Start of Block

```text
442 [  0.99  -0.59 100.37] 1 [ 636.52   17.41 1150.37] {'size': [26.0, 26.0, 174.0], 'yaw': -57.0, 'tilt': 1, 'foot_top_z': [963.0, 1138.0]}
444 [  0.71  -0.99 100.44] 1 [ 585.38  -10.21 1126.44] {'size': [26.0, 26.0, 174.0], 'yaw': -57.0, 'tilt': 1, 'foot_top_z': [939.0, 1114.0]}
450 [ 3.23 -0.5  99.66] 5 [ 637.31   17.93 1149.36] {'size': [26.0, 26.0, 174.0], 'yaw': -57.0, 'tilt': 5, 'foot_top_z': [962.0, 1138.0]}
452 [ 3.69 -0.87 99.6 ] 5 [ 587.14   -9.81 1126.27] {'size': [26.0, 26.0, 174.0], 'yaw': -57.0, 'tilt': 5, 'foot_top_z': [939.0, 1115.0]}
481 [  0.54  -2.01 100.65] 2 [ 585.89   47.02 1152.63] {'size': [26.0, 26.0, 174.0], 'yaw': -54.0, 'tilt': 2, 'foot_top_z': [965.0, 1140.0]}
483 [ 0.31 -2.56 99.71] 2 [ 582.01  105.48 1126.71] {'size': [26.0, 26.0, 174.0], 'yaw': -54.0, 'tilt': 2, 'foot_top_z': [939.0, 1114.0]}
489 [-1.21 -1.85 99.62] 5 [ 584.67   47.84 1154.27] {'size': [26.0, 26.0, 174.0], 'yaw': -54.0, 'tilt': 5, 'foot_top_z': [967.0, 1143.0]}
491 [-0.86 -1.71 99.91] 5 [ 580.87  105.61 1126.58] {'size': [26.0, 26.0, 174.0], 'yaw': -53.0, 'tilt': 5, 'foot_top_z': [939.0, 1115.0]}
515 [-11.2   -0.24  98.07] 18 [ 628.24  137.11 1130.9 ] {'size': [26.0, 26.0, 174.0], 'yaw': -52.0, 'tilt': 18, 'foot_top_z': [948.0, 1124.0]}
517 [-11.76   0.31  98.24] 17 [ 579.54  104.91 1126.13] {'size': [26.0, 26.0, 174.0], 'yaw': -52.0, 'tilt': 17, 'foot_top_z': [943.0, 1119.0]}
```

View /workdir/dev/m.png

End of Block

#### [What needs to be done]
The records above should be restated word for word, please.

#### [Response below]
```text
442 [  0.99  -0.59 100.37] 1 [ 636.52   17.41 1150.37] {'size': [26.0, 26.0, 174.0], 'yaw': -57.0, 'tilt': 1, 'foot_top_z': [963.0, 1138.0]}
444 [  0.71  -0.99 100.44] 1 [ 585.38  -10.21 1126.44] {'size': [26.0, 26.0, 174.0], 'yaw': -57.0, 'tilt': 1, 'foot_top_z': [939.0, 1114.0]}
450 [ 3.23 -0.5  99.66] 5 [ 637.31   17.93 1149.36] {'size': [26.0, 26.0, 174.0], 'yaw': -57.0, 'tilt': 5, 'foot_top_z': [962.0, 1138.0]}
452 [ 3.69 -0.87 99.6 ] 5 [ 587.14   -9.81 1126.27] {'size': [26.0, 26.0, 174.0], 'yaw': -57.0, 'tilt': 5, 'foot_top_z': [939.0, 1115.0]}
481 [  0.54  -2.01 100.65] 2 [ 585.89   47.02 1152.63] {'size': [26.0, 26.0, 174.0], 'yaw': -54.0, 'tilt': 2, 'foot_top_z': [965.0, 1140.0]}
483 [ 0.31 -2.56 99.71] 2 [ 582.01  105.48 1126.71] {'size': [26.0, 26.0, 174.0], 'yaw': -54.0, 'tilt': 2, 'foot_top_z': [939.0, 1114.0]}
489 [-1.21 -1.85 99.62] 5 [ 584.67   47.84 1154.27] {'size': [26.0, 26.0, 174.0], 'yaw': -54.0, 'tilt': 5, 'foot_top_z': [967.0, 1143.0]}
491 [-0.86 -1.71 99.91] 5 [ 580.87  105.61 1126.58] {'size': [26.0, 26.0, 174.0], 'yaw': -53.0, 'tilt': 5, 'foot_top_z': [939.0, 1115.0]}
515 [-11.2   -0.24  98.07] 18 [ 628.24  137.11 1130.9 ] {'size': [26.0, 26.0, 174.0], 'yaw': -52.0, 'tilt': 18, 'foot_top_z': [948.0, 1124.0]}
517 [-11.76   0.31  98.24] 17 [ 579.54  104.91 1126.13] {'size': [26.0, 26.0, 174.0], 'yaw': -52.0, 'tilt': 17, 'foot_top_z': [943.0, 1119.0]}
```

View /workdir/dev/m.png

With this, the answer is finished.